En una sustanciosa entrevista (Letras Libres, 2016), en la que se examina la reacción irracional contra las democracias y el giro afectivo de la política contemporánea, el politólogo español Manuel Arias Maldonado hacía referencia a esa inestabilidad, esa ambivalencia que caracteriza prácticamente a: Todo fenómeno en la modernidad. El amor a la patria puede tener formas nobles o innobles. La envidia puede transmutarse en deseo de emulación. Las emociones son polimórficas y polisémicas. Esto es importante para evitar una descalificación general.
En atención a esa consideración, habría que decir que si bien la imaginación puede considerarse un insumo vital para la construcción de un entre-nos, de un espacio comunicacional que sienta bases para la comunidad política, de un estado de ánimo proclive a la transformación y potenciado por cierta “dimensión cognitiva” de la emoción, también conviene vacunarse contra sus excesos. La tesis de que la sola palabra es capaz de parir realidades es tremendamente seductora (sobre todo en épocas electorales), pero tropieza con límites que no pueden esquivarse. En el caso del romanticismo político, y a expensas de “su permanentemente descontento con la realidad existente”, no pocas veces el malestar se traduce en fobia a las concreciones, en vano nominalismo, en repulsa a la tensión sin rupturas. En el tremendismo para la denuncia y el utopismo para las soluciones que hoy cunde entre políticos y candidatos sometidos a la lógica de la sociedad del espectáculo. Ante fenómenos como Trump, Bukele o Milei, cabe dar la razón a Arias Maldonado: “ser rebelde, ser antiestablishment, es lo que gusta”.

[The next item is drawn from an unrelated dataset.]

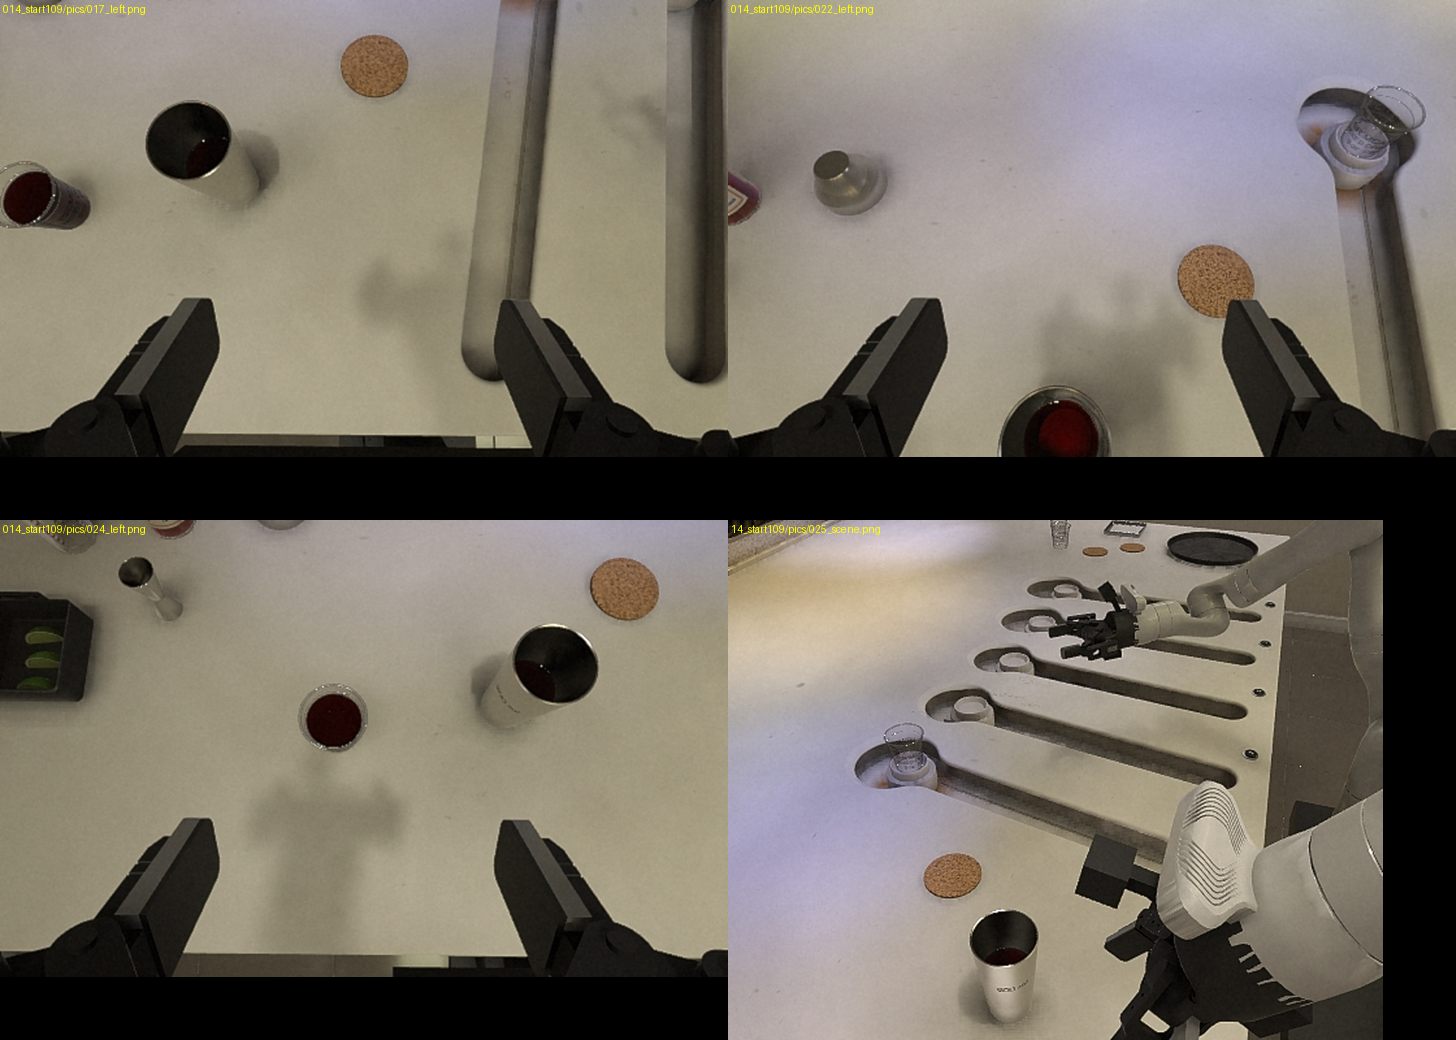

Justo es recordar que Carl Schmitt produjo una aguda crítica contra esa “estetización de la política” (Romanticismo Político, 1919), la transferencia del juicio estético que aplicó el romanticismo alemán en el ámbito de lo político. Al absolutizar la función de la imaginación individual y social y convertirla en facultad rectora de toda realidad práctica, nos dice, el romanticismo diluye la responsabilidad que emana del significado objetivo de las palabras, los conceptos constitutivos de la sociedad. Ninguna definición es valiosa por sí misma, entonces, lo es porque puede convertirse, sin restricciones objetivas, en “figura manejable por el sujeto que se ocupa de sí mismo”. La esfera política pierde así su autonomía, estabilidad y valor propio, se desfigura… ¿un efecto similar al que generarían los significantes vacíos (Laclau), distintivos del discurso populista? La advertencia no pierde vigencia, en fin, en especial en lares en los que lo fáctico impone su enojosa y formidable presencia, y el cambio democrático pide algo más que conjuros para realizarse.